Jakarta Indonesia Weekly
Para nelayan Muara Angke yang tergabung dalam DPD Himpunan Nelayan Seluruh Indonesia (HNSI) DKI Jakarta, menggelar aksi unjuk rasa di kawasan pelabuhan nelayan Muara Angke Jakarta Utara, Senin pagi (14/10/2025).
Koordinator aksi, Nunung, menjelaskan tujuan aksi adalah untuk menyuarakan penolakan para nelayan terhadap program Vessel Monitoring System (VMS) oleh Kementerian Kelautan dan Perikanan (KKP).
Aksi yang dimulai pukul 10.00 dan berahir 12.00 WIB, bergerak dari kantor HNSI DKI Jakarta, kemudian keluar pelabuhan dan berakhir di kawasan doking kapal.
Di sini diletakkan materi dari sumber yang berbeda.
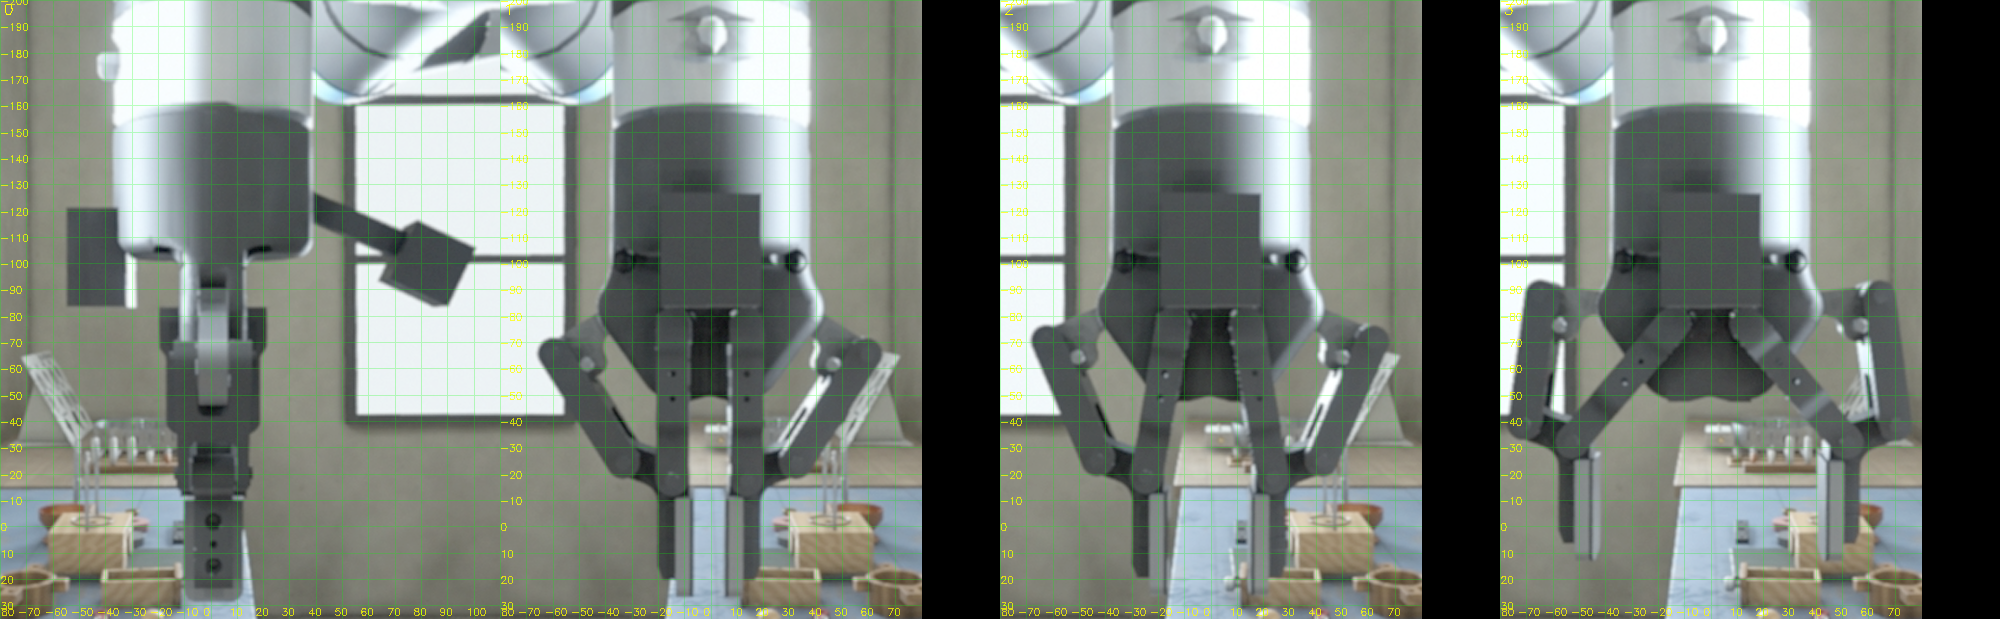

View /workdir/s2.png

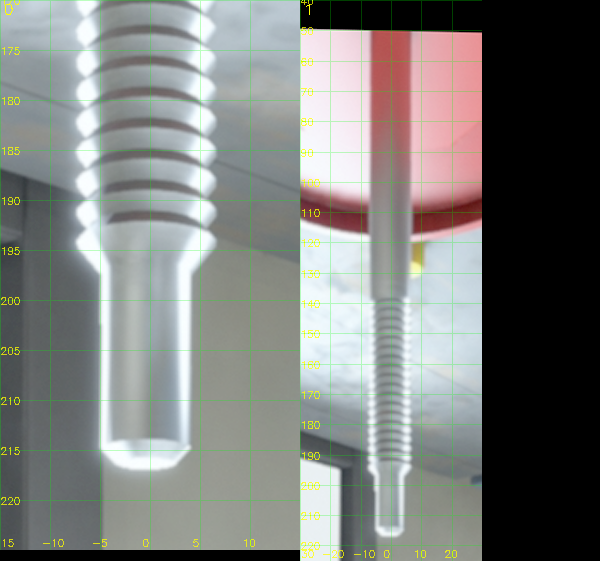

Mereka para nelayan bejalan seraya membawa spanduk bertuliskan tiga poin penolakan, pertama, penghapusan rumpun, kedua minta segara direalisasikan zona 711 dan 712 dan menolak pengawasan melalui VMS kapal nelayan di bawah 30 GT yang dianggap akan merugikan masyarakat nelayan.
Menurut Nunung, khusus pemasangan VMS, didasarkan pada beberapa alasan. Diantaranya pemasangannya membutuhkan investasi awal yang cukup besar serta biaya pemeliharaan rutin yang memberatkan pelaku usaha perikanan skala kecil. “Untuk diketahui harga VMS tak kurang Rp 15 juta, dan tentunya sangat memberatkan kami,” ujarnya kepada wartawan.
Selain harus investasi yang cukup mahal kata Nunung, para nelayan juga harus mengurus aktenya setiap tahun. “Para nelayan kecil sekarang ini, sudah menghadapi banyak kesulitan untuk memenuhi kebutuhan operasional sehari-hari. Jangan lagi dibebani yang macam-macam lagi,” tambah Nunung yang juga tokoh masyarakat Muara Angke tersebut.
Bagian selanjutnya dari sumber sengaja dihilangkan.